寝る1時間前からは強い刺激は避け、間接照明など間接照明などのリラックスできる環境で過ごすのがベスト。
ちなみに強い刺激を避けるとは言いましたが、睡眠前のセックスはなぜか入眠効果が高いです。
一番の安眠法ではないかというくらいに・・・。
栄養のある食事を摂る
ボディビルの掛け声で、「そこまで絞るには眠れない夜もあっただろ」というものがあるように、過度なダイエットは睡眠を著しく妨げます。
神経伝達物質やからだの働きを調整するホルモンは、食事から摂取した栄養がもとになっています。
食事のバランスが偏るとそれらの物質もきちんとつくられなくなってしまいます。
コンテスト前の減量以外は、なるべくバランスのとれた食事を心がけて!
定期的な運動習慣
この記事を読んでいる方であれば、普段から運動を行っているかと思いますが、運動習慣も自律神経に大きな影響を与えるようです。
特にデスクワークなどで普段カラダを動かさない方は、定期的な運動を心がけてください。
夜の入浴はぬるめのお湯で
入浴時のお湯の温度も、自律神経に影響を与えます。
40度を超える温度だと交感神経が優位に働きやすくなり、39度以下だと副交感神経が働きやすくなります。
寝る前に入浴する場合、38℃~40℃くらいのお湯に20分程度つかると、体の芯まであったまってリラックスできるようになります。
さらにお風呂から上がって1時間後くらいに布団に入るようにすると自然な眠気が起きやすくなります。
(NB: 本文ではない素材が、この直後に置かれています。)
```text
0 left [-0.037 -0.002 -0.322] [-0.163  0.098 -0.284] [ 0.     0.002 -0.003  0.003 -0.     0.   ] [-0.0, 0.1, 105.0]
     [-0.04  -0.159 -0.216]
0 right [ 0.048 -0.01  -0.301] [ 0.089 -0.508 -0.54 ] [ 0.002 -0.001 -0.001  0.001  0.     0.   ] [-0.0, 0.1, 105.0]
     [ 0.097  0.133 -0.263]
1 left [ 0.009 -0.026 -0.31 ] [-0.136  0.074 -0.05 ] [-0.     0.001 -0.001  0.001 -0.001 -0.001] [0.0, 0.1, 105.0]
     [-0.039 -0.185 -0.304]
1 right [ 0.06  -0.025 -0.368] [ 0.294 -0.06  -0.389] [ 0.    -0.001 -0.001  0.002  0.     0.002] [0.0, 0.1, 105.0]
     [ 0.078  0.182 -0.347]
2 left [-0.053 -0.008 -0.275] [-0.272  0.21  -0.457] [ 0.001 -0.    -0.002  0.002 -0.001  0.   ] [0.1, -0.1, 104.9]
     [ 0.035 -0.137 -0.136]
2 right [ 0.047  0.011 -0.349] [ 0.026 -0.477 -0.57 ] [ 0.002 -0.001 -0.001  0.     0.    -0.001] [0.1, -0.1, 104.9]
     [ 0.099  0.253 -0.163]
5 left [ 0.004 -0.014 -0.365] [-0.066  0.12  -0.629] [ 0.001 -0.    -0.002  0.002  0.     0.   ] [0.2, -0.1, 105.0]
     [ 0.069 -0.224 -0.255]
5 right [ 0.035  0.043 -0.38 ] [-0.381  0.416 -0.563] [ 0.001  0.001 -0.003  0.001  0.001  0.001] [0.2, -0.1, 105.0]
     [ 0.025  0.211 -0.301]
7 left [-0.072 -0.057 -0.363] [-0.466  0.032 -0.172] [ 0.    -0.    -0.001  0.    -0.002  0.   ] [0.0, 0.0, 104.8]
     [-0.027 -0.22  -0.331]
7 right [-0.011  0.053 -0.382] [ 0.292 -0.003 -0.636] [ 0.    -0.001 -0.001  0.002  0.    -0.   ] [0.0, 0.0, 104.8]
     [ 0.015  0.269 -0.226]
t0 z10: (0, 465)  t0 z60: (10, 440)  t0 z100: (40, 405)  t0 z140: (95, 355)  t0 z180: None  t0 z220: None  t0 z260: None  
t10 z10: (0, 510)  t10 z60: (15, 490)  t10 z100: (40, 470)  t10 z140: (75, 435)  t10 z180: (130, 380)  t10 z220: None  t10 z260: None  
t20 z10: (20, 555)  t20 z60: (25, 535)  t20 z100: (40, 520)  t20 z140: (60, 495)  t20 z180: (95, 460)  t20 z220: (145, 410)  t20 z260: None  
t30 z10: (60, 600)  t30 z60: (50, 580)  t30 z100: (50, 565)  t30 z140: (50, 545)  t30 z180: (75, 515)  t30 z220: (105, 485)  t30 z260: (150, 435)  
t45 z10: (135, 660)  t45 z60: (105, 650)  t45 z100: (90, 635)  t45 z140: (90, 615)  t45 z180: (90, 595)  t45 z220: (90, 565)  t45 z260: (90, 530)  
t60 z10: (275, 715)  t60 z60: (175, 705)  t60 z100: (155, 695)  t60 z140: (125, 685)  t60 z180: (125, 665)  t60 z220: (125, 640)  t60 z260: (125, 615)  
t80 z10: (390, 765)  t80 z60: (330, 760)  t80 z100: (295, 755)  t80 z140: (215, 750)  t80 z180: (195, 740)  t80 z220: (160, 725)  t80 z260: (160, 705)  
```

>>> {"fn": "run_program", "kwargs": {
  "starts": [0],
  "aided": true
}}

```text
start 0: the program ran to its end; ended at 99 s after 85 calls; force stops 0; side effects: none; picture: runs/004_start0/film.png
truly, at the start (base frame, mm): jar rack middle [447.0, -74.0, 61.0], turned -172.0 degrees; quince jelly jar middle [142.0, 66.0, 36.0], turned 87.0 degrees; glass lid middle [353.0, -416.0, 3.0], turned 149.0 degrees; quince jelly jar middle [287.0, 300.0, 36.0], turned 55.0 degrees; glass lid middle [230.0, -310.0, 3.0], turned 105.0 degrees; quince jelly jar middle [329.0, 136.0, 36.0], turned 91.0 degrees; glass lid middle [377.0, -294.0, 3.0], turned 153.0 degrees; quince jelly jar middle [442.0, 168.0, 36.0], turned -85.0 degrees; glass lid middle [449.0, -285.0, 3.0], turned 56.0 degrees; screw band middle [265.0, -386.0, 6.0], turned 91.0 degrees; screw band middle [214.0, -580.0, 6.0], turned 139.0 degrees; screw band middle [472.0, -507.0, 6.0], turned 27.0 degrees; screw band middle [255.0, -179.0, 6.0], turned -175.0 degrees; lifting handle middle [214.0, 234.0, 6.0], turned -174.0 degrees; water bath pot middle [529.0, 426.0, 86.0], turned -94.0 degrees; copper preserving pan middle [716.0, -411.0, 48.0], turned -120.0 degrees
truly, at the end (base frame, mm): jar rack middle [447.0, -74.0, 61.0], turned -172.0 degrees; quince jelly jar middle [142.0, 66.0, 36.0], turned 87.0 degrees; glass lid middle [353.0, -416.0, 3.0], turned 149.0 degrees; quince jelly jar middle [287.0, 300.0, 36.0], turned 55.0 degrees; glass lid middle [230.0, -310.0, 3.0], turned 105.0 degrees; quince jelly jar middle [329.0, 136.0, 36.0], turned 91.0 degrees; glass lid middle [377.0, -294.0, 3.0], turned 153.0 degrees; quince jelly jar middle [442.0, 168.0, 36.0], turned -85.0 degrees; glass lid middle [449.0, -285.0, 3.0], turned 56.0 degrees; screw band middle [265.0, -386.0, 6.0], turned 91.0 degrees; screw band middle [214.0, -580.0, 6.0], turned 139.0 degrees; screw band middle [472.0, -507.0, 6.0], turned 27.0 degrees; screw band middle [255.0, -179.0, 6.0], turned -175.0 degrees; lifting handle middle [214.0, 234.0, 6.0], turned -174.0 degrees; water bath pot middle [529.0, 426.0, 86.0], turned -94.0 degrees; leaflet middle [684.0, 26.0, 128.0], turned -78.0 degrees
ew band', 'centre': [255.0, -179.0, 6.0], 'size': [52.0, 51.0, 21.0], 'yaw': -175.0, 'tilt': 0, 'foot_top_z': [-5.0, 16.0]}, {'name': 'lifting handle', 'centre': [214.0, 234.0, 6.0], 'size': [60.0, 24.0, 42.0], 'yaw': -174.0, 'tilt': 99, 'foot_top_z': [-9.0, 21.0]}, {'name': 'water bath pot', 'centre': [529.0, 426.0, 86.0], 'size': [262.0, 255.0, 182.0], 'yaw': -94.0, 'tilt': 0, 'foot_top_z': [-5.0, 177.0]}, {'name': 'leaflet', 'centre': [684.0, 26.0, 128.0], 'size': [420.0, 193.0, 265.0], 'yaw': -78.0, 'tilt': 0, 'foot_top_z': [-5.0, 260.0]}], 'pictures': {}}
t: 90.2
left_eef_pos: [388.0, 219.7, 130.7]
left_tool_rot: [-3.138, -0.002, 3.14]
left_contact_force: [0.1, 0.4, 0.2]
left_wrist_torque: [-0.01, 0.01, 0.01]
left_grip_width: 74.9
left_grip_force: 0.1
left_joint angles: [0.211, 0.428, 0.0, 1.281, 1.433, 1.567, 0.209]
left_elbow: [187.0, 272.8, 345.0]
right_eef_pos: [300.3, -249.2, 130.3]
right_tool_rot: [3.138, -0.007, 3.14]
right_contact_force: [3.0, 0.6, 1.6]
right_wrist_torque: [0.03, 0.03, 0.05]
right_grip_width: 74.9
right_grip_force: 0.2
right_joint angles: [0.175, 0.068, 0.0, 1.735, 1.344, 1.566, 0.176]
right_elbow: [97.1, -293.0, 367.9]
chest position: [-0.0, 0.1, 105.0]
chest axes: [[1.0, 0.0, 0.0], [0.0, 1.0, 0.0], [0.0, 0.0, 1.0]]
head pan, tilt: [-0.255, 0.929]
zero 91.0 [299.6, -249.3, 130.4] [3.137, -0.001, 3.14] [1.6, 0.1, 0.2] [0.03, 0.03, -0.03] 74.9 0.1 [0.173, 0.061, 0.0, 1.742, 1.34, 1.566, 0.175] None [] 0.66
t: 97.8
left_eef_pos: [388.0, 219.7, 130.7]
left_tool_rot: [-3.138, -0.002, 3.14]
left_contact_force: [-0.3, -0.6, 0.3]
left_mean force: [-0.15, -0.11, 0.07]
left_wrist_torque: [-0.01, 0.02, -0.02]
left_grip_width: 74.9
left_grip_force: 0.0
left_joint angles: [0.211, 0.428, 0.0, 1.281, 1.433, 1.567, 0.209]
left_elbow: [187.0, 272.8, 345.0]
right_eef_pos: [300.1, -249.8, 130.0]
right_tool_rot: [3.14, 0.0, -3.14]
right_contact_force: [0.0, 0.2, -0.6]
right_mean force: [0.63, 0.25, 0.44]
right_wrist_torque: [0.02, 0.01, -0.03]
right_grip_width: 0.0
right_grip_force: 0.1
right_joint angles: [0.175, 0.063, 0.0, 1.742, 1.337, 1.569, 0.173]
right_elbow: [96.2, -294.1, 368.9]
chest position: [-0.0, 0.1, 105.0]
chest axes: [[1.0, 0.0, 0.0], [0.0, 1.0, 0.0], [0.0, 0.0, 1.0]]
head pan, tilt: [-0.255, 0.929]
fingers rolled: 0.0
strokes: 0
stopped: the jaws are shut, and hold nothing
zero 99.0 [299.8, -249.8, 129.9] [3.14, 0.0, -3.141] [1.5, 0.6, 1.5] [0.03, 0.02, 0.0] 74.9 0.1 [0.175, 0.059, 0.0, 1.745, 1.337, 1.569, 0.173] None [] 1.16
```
逆に朝は集めのお湯を身体に浴びせることでシャキッと目覚めることができるでしょう。
カフェインを控える
カフェインには眠気を伝える物質をブロックするはたらきがあると言われています。
なので過剰に摂取してしまうと、夜眠れなくなることも。
カフェインの耐性は人によってさまざまなので、夕方に飲んでも平気な人もいれば、お昼に飲んでも夜眠れない人も。
自分がどの時間帯までなら大丈夫なのかを見極めて。
飲酒や喫煙を控える
飲酒や喫煙の習慣も、自律神経のバランスを乱すと言われています。
控えられるなら、なるべく控えた方がいいでしょう。
特に寝酒は避けた方が無難。お酒に酔って交感神経が優位になるので、寝る前に大量に飲むと睡眠の質が悪くなります。
瞑想
瞑想というと何だかうさんくさい印象を受ける方もいるかもしれませんが、近年とても注目されているリラクゼーション法です。
やり方は様々ありますが、テレビやオーディオを消して目を閉じて、自分の呼吸やからだの感覚、音などに意識を集中するだけでも効果が期待できます。
ということで今回は自律神経についてでした。